London london (1970)

Reouvindo Luiz Gonzaga, Lua, molhando os pés no riacho, que água fresca, nosso senhor! Uma casa com varanda dando para o norte, centro, sul inteiro onde reinou o baião: se eu mereci minha coroa de rei, colírio moura Brasil, triângulo das secas. Não é absolutamente verdade que Luiz Gonzaga tenha abastardado a música nordestina numa redução comercial. Ele criou formas novas adequadas a um público que comprava discos. Você que já conheceu Luiz Gonzaga no rádio e no disco não venha agora com onda carioca careca. Ele foi o cara que, no seu tempo, mais e melhor explorou a riqueza possível dos novos meios técnicos. Ele inventou uma forma de conjunto, um tipo de arranjo, um uso do microfone. Ele sugeriu uma engenharia de som. Se você é surdo, azar o seu. Luiz Gonzaga - como Roberto Carlos — mereceu sua coroa de rei. E a honrou.

Reouvindo os quatro crioulos e as duas rainhas da Rosa de Ouro. Relembrando a Rosa de Ouro. A melhor coisa já feita sobre música carioca. Clementina, cadê você? Onde estão os tamborins? Nasceste de uma semente, à beira de uma nascente: não podes morrer. Viver somente de cartaz não chega.

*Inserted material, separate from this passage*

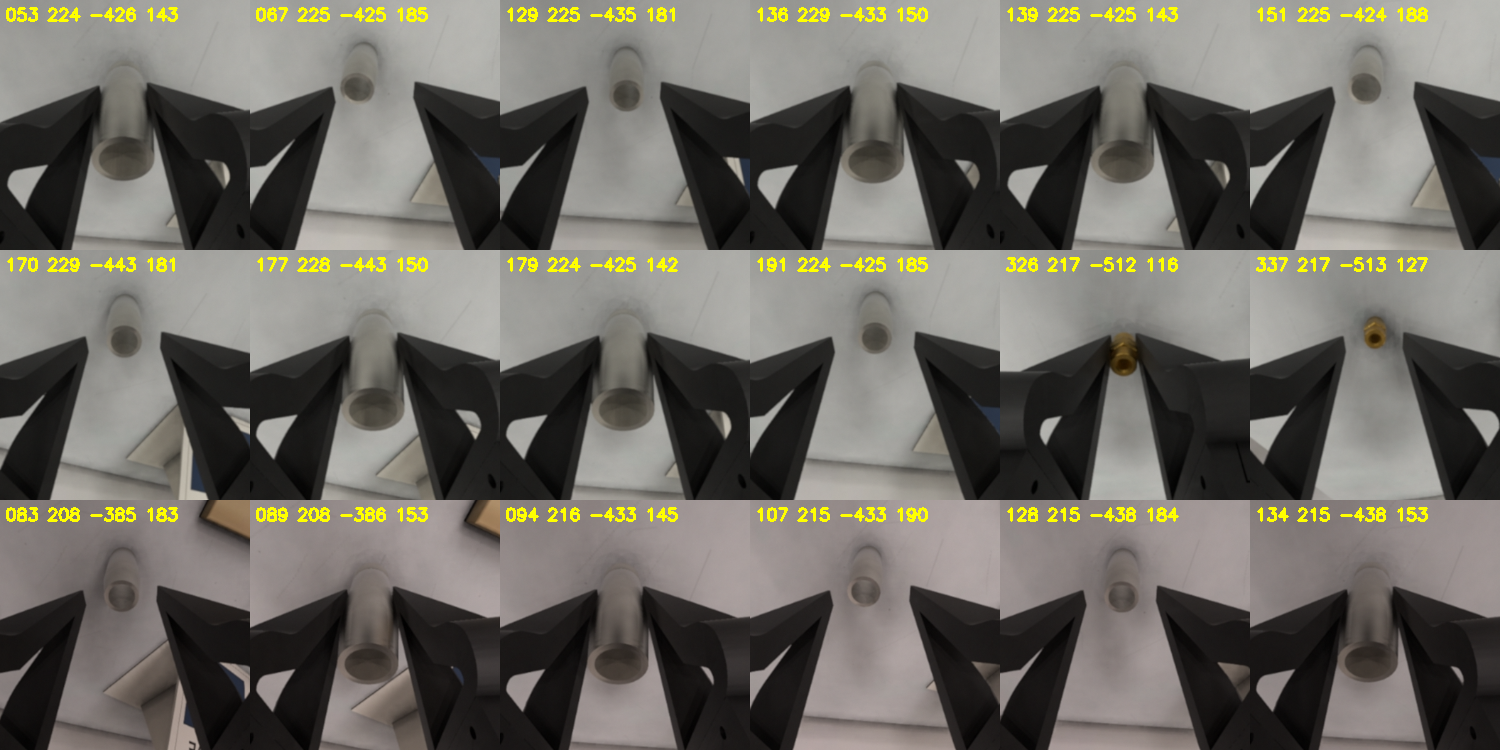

Reouvindo Gilberto Gil. A Rua de Torquato que o tempo ninguém mais canta. Ele falava nisso todo dia, coragem para suportar, beira-mar, luzia, luluza: Avenida São João em preto e cinza, hotel cineasta, Rua Chile descendo pela Castro Alves até o mar azul dois mil e um em cinerama. Rogério Duprat com seus violinos atrás do trio elétrico. Karnaval.

Reouvindo Aracy, camisa amarela. Bem chumbado, atravessado. Último desejo. Ela tem direito de dizer que todo o resto é uma “merde alors".

Reouvindo Bethânia, para dizer adeus. Onde quer que eu vá, sei que vou sozinha. Ali tem muita coisa. Estou falando da gravação de para dizer adeus naquele LP que Bethânia gravou com Edu. Ali tem tudo. Bethânia é uma beleza. E é terrível. E é assim mesmo. E aquela é uma das mais lindas gravações existentes. No mundo.

Reouvindo João Gilberto sempre e reaprendendo com ele a ouvir. Entre "bem, não vá deixar" e "sua mãe aflita" há o abismo. E "o teu jeitinho é que me mata" vai armando um encontro da voz violão com os outros instrumentos, em notas longas, criando uma sonoridade redonda, morna, que estanca de repente para deixar dançar a frase seguinte, "roda, morena cai, não cai / ginga, morena vai, não vai". E em "clemência", a flauta, que já vinha driblando a brasa, vem descansar junto da voz num intervalo de segunda maior tristíssimo. Eu acho que a música foi gravada em lá maior e, nesse caso, a "clemência" cai num si sétima e nona: a voz de João está na nona e a flauta na terça do acorde. É incrivelmente simples e bonito. Como quando ele diz “nas cordas do meu violão”. O bordão em “Maria Ninguém”. Tudo.

Caetano Veloso.

O PASQUIM, 19 DE JULHO DE 1970.

Fonte: Livro O Mundo Não É Chato. Caetano Veloso. Organizado por Eucanaã Ferraz. Companhia das Letras, 2005.